Kendaraan diarahkan belok kiri ke Jalan Bandar Olo, lalu melanjutkan perjalanan melalui Jalan Pasar Raya I atau Jalan Pasar Raya II untuk masuk ke kawasan Pasar Raya.

Pengguna jalan juga dapat memilih jalur alternatif melalui ruas di samping Gedung IWAPI atau jalan di belakang SPR.

Sementara itu, kendaraan dari arah Bandar Belakang Tangsi dialihkan ke Jalan Adhyaksa sebelum memutar melalui Jalan Belakang Tangsi.

Akses langsung dari Jalan Bundo Kanduang menuju kawasan Air Mancur turut ditutup sementara karena berada di sekitar area pekerjaan revitalisasi.

Perubahan arus lalu lintas juga berlaku bagi kendaraan dari arah Jalan M. Yamin dan kawasan Kantor Balaikota Padang Lama.

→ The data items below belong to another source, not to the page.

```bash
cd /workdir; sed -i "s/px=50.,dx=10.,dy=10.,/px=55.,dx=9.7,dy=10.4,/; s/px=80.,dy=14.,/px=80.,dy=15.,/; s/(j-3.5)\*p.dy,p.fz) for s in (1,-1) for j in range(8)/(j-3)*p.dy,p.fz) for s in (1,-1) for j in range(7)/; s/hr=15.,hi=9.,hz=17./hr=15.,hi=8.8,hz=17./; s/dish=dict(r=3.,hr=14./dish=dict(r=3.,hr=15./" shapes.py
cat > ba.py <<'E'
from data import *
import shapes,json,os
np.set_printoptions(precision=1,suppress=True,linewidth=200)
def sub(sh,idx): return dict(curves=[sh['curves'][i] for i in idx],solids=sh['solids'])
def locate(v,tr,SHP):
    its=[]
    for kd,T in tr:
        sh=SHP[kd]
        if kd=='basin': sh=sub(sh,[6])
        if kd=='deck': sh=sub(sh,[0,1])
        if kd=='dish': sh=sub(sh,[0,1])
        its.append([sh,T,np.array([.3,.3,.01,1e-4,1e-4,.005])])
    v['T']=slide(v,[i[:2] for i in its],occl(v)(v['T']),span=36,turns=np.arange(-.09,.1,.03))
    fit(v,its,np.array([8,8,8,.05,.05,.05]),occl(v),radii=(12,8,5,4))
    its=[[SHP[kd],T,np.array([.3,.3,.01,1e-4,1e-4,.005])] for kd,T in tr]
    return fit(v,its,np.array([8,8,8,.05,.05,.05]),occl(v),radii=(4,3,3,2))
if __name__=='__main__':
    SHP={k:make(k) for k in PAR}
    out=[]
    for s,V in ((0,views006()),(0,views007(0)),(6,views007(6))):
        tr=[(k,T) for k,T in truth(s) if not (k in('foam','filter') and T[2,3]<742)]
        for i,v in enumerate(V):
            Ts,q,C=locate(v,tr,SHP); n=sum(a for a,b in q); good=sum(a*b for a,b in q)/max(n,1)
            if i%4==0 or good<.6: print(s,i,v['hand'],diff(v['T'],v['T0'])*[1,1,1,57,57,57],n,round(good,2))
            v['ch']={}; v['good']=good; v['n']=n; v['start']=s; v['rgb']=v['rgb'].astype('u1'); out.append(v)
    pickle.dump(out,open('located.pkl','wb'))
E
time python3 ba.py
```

Akses menuju bundaran Pasar Raya, yang menjadi titik pekerjaan konstruksi, ditutup untuk kendaraan umum.

Bagi pengendara yang menuju kawasan Pasar Raya, petugas mengarahkan kendaraan berbelok ke kanan sebelum titik penutupan.

Kendaraan kemudian melewati Jalan Sandang Pangan di depan Kantor Balaikota Lama hingga sisi Gedung Fase VII sebelum kembali ke tujuan masing-masing.

Kepala Dinas Perdagangan Kota Padang, Fizlan Setiawan, meminta masyarakat menyesuaikan perjalanan dan mematuhi seluruh pengaturan lalu lintas selama proyek berlangsung.

“Kami mengimbau seluruh pengguna jalan agar mengantisipasi perjalanan, mengikuti rambu-rambu petunjuk yang sudah disediakan petugas, dan tetap mengutamakan keselamatan berkendara,” ujar Fizlan, Minggu (28/6/2026).

Ia juga menyampaikan permohonan maaf atas potensi gangguan yang muncul selama proses pembangunan.

“Kami mohon maaf atas ketidaknyamanan yang mungkin dirasakan masyarakat selama proses revitalisasi berlangsung,” katanya.

Menurut Fizlan, revitalisasi Pasar Raya merupakan bagian dari upaya Pemerintah Kota Padang menata kawasan perdagangan agar lebih tertib, aman, dan nyaman bagi pedagang maupun pengunjung.

“Proyek revitalisasi Pasar Raya merupakan bagian dari upaya Pemerintah Kota Padang menata kawasan perdagangan agar lebih tertib, aman, nyaman, dan mendukung aktivitas ekonomi masyarakat dalam jangka panjang,” jelasnya.

Ia mengajak masyarakat mendukung pelaksanaan proyek dengan mengikuti jalur alternatif yang telah ditetapkan serta mematuhi rekayasa lalu lintas selama enam bulan ke depan.

“Kami meminta masyarakat memberikan dukungan terhadap pelaksanaan proyek dengan mengikuti jalur alternatif yang telah ditetapkan serta mematuhi pengaturan lalu lintas selama enam bulan ke depan,” tutupnya.